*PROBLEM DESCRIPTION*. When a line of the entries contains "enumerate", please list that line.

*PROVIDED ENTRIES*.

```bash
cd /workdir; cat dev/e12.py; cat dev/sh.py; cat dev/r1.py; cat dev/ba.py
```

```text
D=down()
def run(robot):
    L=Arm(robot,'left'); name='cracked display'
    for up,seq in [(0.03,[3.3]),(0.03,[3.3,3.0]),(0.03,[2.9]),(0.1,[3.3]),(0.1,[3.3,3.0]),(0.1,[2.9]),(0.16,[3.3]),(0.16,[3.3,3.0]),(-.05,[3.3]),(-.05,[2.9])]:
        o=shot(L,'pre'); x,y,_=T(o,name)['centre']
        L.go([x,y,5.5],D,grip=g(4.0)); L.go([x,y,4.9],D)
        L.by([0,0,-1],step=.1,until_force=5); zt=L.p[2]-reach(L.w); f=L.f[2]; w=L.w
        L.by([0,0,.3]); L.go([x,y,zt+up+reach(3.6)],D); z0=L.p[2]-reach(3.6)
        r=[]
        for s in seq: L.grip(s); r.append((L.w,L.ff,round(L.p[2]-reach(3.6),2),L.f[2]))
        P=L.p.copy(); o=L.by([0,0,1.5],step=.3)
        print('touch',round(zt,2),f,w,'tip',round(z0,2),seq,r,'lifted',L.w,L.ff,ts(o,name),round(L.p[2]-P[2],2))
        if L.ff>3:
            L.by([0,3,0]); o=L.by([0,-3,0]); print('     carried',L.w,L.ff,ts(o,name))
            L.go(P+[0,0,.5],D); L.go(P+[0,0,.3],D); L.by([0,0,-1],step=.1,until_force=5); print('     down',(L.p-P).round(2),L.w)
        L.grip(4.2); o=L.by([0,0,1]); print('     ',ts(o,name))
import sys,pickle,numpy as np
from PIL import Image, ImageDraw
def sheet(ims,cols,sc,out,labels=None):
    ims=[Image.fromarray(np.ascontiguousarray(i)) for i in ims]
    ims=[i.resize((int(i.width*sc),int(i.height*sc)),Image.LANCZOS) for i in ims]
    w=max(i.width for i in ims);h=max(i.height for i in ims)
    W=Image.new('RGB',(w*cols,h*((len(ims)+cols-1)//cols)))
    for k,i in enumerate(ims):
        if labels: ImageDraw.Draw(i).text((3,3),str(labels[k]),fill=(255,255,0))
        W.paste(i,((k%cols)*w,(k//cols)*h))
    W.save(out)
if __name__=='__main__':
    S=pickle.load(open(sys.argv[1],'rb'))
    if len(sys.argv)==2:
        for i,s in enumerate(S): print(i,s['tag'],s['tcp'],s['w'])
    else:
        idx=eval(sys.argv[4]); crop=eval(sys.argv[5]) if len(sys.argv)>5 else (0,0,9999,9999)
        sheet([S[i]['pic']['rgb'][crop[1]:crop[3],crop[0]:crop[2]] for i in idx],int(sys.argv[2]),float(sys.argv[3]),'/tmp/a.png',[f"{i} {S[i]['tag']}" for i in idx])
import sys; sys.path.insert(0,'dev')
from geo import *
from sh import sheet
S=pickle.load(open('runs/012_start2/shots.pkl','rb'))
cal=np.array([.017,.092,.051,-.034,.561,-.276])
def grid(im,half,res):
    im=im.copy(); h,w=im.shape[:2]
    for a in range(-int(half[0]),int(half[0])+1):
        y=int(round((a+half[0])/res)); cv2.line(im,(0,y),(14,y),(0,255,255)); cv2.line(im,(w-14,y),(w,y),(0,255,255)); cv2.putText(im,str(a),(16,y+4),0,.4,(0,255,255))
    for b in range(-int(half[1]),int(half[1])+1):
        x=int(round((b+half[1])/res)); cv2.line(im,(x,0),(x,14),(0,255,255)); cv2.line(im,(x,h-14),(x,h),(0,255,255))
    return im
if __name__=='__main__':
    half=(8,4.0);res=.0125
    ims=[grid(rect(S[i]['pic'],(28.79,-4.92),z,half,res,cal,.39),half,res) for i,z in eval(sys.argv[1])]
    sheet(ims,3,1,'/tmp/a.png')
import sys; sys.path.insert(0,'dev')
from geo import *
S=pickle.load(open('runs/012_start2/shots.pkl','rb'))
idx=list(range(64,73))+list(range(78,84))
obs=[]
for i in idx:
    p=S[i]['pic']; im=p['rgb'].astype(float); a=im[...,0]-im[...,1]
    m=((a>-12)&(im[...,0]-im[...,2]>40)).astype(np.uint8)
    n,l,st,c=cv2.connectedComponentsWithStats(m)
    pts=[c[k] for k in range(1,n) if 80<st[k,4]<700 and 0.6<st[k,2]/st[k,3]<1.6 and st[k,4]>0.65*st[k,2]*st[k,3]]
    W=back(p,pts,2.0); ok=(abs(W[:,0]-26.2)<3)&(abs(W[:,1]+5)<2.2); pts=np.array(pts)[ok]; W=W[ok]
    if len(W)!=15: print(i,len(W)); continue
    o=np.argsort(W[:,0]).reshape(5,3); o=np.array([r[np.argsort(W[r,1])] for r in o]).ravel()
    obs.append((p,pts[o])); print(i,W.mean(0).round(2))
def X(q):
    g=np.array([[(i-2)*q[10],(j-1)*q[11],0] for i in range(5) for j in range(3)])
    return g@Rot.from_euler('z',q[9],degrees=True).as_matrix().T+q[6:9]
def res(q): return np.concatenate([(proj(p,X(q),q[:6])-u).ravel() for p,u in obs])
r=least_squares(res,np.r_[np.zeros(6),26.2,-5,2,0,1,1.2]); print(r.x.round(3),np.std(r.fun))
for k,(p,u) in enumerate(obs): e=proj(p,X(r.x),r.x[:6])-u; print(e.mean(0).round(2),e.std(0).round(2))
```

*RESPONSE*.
    for k,i in enumerate(ims):
        for i,s in enumerate(S): print(i,s['tag'],s['tcp'],s['w'])
for k,(p,u) in enumerate(obs): e=proj(p,X(r.x),r.x[:6])-u; print(e.mean(0).round(2),e.std(0).round(2))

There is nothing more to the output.